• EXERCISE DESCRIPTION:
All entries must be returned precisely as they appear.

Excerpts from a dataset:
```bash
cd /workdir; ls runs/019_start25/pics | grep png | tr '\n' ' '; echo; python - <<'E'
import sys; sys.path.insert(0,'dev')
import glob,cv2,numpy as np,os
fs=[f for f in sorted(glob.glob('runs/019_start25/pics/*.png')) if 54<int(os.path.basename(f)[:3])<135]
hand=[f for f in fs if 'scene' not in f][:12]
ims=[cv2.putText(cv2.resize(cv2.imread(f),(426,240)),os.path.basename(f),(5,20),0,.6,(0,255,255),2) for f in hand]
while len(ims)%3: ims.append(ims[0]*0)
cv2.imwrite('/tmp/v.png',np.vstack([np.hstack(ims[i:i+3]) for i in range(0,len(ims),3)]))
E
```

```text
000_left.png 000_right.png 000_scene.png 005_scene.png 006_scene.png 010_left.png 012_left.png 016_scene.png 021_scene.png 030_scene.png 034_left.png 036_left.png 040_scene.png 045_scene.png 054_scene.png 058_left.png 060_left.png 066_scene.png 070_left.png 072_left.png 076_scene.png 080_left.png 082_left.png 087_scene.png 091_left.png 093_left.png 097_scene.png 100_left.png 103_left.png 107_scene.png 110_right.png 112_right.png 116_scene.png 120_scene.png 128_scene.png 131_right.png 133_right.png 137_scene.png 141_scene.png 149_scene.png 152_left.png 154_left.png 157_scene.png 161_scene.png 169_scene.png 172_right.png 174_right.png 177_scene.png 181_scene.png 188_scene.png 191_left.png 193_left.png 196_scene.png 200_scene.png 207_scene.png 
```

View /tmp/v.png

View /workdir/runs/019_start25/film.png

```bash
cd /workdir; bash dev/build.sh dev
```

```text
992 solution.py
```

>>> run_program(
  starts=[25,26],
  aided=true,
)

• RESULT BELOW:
```bash
cd /workdir; ls runs/019_start25/pics | grep png | tr '\n' ' '; echo; python - <<'E'
import sys; sys.path.insert(0,'dev')
import glob,cv2,numpy as np,os
fs=[f for f in sorted(glob.glob('runs/019_start25/pics/*.png')) if 54<int(os.path.basename(f)[:3])<135]
hand=[f for f in fs if 'scene' not in f][:12]
ims=[cv2.putText(cv2.resize(cv2.imread(f),(426,240)),os.path.basename(f),(5,20),0,.6,(0,255,255),2) for f in hand]
while len(ims)%3: ims.append(ims[0]*0)
cv2.imwrite('/tmp/v.png',np.vstack([np.hstack(ims[i:i+3]) for i in range(0,len(ims),3)]))
E
```

```text
000_left.png 000_right.png 000_scene.png 005_scene.png 006_scene.png 010_left.png 012_left.png 016_scene.png 021_scene.png 030_scene.png 034_left.png 036_left.png 040_scene.png 045_scene.png 054_scene.png 058_left.png 060_left.png 066_scene.png 070_left.png 072_left.png 076_scene.png 080_left.png 082_left.png 087_scene.png 091_left.png 093_left.png 097_scene.png 100_left.png 103_left.png 107_scene.png 110_right.png 112_right.png 116_scene.png 120_scene.png 128_scene.png 131_right.png 133_right.png 137_scene.png 141_scene.png 149_scene.png 152_left.png 154_left.png 157_scene.png 161_scene.png 169_scene.png 172_right.png 174_right.png 177_scene.png 181_scene.png 188_scene.png 191_left.png 193_left.png 196_scene.png 200_scene.png 207_scene.png 
```

View /tmp/v.png

View /workdir/runs/019_start25/film.png

```bash
cd /workdir; bash dev/build.sh dev
```

```text
992 solution.py
```

>>> run_program(
  starts=[25,26],
  aided=true,
)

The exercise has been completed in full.